CHICAGO, Jan. 25 (Xinhua) -- Researchers have identified a mechanism that triggers shape-memory phenomena in organic crystals used in plastic electronics.

The study has been published in the journal Nature Communications.

The discovery is accidental. Researchers created large organic crystals, looked at the single crystals under a microscope and found that the transformation process is dramatically different from what they expected.

"We saw concerted movement of a whole layer of molecules sweeping through the crystal that seem to drive the shape-memory effect, something that is rarely observed in organic crystals and is therefore largely unexplored," said Hyunjoong Chung, a University of Illinois (UI) graduate student and co-author of the study.

The unexpected observation led the researchers to explore the merger between shape-memory materials science and the field of organic electronics.

"Today's electronics are dependent on transistors to switch on and off, which is a very energy-intensive process," said Ying Diao, UI professor of chemical and biomolecular engineering and co-author of the study.

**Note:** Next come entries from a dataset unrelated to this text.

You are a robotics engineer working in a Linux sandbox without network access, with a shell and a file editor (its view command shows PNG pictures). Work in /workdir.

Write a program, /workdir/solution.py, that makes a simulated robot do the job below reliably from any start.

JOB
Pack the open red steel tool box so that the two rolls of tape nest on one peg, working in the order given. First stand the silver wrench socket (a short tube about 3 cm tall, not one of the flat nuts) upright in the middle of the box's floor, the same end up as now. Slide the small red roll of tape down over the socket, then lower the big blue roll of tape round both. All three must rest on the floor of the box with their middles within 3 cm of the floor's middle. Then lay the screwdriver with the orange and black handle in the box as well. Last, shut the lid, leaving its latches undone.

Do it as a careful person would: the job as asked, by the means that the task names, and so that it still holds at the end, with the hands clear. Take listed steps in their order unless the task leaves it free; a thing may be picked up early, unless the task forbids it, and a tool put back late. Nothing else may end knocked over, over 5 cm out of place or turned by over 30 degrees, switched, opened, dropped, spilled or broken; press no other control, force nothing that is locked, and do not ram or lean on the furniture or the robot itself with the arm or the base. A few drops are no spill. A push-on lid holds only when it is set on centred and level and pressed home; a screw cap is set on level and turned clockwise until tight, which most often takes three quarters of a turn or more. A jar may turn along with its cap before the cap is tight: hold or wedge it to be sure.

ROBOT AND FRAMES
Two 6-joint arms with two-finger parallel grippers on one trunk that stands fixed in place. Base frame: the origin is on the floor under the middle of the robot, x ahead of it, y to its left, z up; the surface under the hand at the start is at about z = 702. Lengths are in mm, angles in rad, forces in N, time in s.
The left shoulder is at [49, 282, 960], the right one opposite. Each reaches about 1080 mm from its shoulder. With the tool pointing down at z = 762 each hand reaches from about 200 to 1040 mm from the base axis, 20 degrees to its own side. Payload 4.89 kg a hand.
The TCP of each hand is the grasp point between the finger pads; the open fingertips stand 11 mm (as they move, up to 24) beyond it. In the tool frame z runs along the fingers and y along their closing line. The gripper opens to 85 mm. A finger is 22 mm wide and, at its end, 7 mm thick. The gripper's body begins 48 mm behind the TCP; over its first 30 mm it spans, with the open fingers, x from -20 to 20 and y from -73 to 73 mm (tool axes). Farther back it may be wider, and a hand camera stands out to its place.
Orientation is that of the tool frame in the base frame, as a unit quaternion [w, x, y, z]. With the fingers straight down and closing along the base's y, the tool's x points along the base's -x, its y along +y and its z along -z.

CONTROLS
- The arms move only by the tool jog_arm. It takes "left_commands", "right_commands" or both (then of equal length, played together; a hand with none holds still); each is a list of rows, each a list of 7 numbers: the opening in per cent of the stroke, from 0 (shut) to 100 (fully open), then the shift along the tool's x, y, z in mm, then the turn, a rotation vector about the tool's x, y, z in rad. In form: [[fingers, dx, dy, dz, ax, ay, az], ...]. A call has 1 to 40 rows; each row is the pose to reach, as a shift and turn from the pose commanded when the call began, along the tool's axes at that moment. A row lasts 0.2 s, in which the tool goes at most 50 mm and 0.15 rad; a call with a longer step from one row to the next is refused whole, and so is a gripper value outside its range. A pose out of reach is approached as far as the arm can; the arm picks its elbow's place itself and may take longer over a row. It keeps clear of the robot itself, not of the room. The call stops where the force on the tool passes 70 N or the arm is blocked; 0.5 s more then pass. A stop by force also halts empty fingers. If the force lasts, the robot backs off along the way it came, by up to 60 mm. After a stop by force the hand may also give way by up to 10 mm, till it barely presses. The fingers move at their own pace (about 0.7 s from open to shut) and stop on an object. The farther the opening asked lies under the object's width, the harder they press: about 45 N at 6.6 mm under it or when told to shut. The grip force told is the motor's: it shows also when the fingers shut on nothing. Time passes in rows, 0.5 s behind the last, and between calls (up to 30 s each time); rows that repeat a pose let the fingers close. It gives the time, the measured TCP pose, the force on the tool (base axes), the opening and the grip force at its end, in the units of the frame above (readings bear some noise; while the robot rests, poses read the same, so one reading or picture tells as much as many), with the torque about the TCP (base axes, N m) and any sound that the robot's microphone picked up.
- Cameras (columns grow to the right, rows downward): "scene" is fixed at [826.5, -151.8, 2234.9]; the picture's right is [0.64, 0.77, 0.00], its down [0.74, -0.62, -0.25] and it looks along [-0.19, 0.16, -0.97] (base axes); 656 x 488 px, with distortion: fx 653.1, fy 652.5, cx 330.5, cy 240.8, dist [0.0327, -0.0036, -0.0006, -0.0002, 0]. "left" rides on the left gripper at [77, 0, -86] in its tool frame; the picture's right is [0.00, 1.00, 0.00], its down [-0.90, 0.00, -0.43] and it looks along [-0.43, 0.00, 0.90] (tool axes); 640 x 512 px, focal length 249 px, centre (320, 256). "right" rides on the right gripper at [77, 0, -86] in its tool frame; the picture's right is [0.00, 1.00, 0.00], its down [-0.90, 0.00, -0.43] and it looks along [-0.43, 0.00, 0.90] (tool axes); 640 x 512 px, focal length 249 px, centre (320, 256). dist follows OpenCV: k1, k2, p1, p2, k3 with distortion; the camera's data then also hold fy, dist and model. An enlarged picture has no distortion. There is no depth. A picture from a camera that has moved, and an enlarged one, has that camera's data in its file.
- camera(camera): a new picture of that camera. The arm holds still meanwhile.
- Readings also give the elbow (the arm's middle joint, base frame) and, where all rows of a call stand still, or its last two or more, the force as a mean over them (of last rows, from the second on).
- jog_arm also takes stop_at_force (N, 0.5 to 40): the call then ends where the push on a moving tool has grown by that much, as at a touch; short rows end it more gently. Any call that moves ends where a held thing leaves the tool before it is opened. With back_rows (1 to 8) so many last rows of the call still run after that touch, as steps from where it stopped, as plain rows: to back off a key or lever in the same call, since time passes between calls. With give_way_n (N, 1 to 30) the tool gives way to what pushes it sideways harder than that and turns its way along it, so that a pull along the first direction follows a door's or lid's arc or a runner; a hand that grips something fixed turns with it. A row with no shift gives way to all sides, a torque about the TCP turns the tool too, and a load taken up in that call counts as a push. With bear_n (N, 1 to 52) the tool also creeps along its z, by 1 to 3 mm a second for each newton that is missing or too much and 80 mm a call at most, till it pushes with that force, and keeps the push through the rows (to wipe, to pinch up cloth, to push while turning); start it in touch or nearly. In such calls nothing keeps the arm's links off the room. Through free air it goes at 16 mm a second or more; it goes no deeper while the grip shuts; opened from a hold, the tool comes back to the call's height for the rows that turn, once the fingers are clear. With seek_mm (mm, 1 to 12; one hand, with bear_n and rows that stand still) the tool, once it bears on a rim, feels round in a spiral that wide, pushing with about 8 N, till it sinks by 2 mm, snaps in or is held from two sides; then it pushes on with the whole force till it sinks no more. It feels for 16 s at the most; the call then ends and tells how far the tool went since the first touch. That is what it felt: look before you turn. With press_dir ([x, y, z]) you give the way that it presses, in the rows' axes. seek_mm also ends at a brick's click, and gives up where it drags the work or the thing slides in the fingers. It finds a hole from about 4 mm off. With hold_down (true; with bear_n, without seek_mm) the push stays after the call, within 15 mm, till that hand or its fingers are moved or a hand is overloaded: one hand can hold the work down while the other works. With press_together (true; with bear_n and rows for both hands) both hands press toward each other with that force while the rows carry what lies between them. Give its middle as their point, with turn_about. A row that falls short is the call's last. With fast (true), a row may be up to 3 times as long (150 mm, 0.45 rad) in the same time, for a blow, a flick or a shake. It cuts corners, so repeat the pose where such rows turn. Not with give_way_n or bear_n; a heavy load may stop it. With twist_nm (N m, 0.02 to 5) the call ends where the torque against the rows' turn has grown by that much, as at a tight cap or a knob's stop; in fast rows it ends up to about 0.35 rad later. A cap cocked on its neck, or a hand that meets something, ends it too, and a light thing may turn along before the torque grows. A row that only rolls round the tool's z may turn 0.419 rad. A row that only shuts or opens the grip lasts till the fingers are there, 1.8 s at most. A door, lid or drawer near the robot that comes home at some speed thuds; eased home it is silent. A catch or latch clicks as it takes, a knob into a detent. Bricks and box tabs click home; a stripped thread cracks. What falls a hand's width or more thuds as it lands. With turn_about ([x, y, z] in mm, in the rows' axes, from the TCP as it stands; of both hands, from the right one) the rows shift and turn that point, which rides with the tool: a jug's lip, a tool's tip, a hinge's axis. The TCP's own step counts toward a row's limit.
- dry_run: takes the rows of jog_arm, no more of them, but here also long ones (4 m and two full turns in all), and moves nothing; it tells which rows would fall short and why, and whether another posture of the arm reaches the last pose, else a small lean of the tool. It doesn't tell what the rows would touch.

"If we can use the shape-memory effect in plastic semiconductors to modulate electronic properties in a cooperative manner, it would require very low energy input, potentially contributing to advancements in low-power and more efficient electronics."

Researchers are currently using heat to demonstrate the shape-memory effect, and are experimenting with light waves, electrical fields and mechanical force for future demonstrations.

Devices like the expandable stents that open and unblock clogged human blood vessels use shape-memory technology. Heat, light and electrical signals, or mechanic forces pass information through the devices telling them to expand, contract, bend and morph back into their original form, and can do so repeatedly. This effect works well with metals, but remains unsure in synthetic organic materials because of the complexity of the molecules used to create them.

Now the new generation of economical printable plastic electronics is set to benefit from this phenomenon.